Sistem nilai budaya adalah suatu rangkaian dari konsep abstrak yang hidup dalam alam pikiran sebagian besar dari warga suatu masyarakat, mengenai apa yang harus dianggap penting dan berharga dalam hidupnya.

Suatu sistem nilai budaya itu biasanya merupakan bagian dari kebudayaan yang berfungsi sebagai pengarah dan pendorong kelakuan manusia.

Karena sistem nilai budaya itu hanya konsep-konsep yang abstrak, bisa dirasakan, tetapi sering tidak dapat dinyatakan dengan tegas oleh warga masyarakat yang bersangkutan.

Justru sering hanya bisa dirasakan dan tidak dapat dirumuskan dengan akal yang rasional. 

Membangun karakter dan watak bangsa melalui pendidikan mutlak diperlukan, bahkan tidak bisa ditunda, mulai dari lingkungan rumah tangga, sekolah dan masyarakat dengan meneladani para tokoh.

Orangtua memberi contoh, menjadi contoh dan mengajak anak-anak untuk belajar kehidupan rumah tangga.

Guru mencetak generasi sesuai dengan standar kompetensi lulusan, penumbuhan karakter yang kuat, penguasaan hard skills dan soft skills melalui pembelajaran yang berkualitas. 

Dimana kita sebagai guru dalam pendidikan agama Islam dituntut mengarahkan, membimbing para peserta didik berakhlak mulia, mempunyai kultur dalam segala aspek kehidupan.
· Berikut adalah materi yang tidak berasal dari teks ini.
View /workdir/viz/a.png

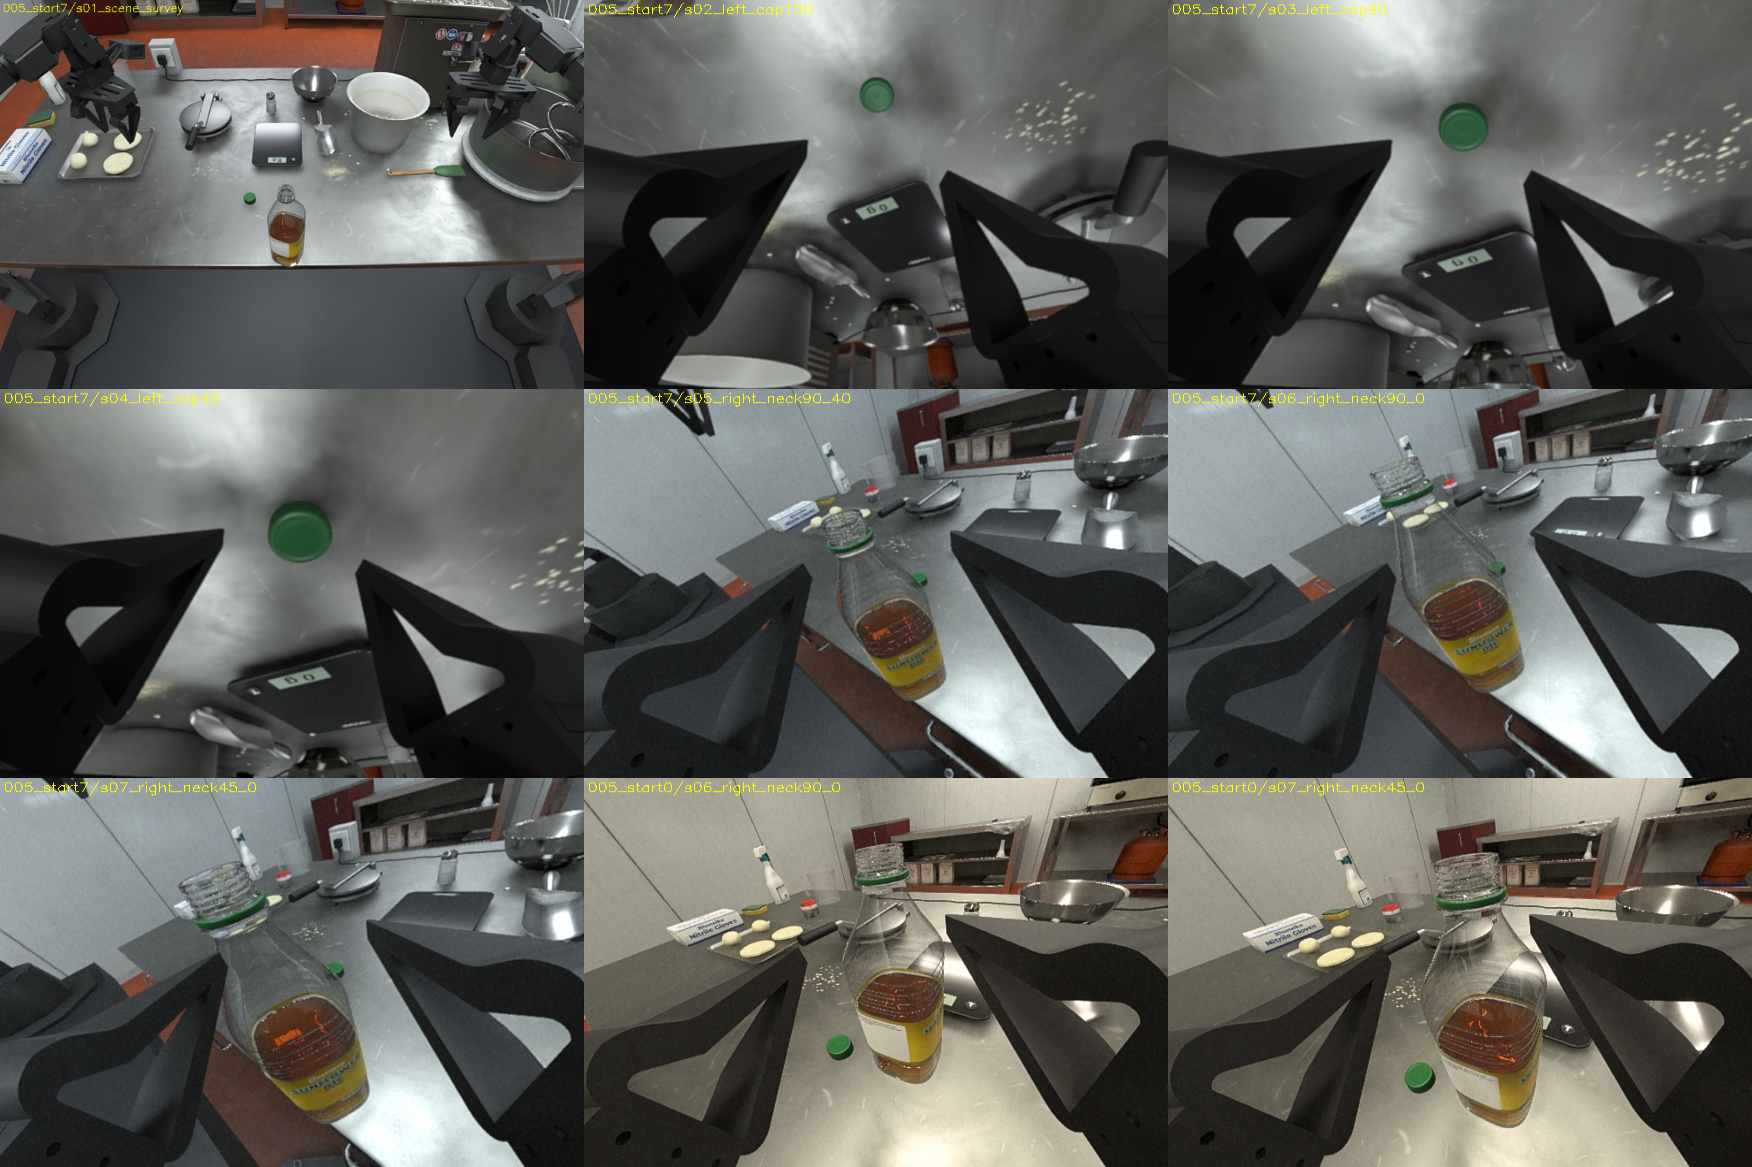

Menjadi pribadi yang mandiri secara akademik, vokasional, sosial dan personal. Serta mewadahi para peserta didik kegiatan-kegiatan yang memungkinkan terlatihnya kesadaran diri (self awwerness).

Latihan kesadaran diri terus dilakukan, sehingga anak didik memahami apa yang diharapkan dari mereka sebagai pemegang tongkat estafet pembangunan. Sekian dan terima kasih***

Penulis : Jurotul A’yuni (192371057)

Pendidikan Agama Islam, Sekolah Tinggi Ilmu Tarbiyah Madani Yogyakarta.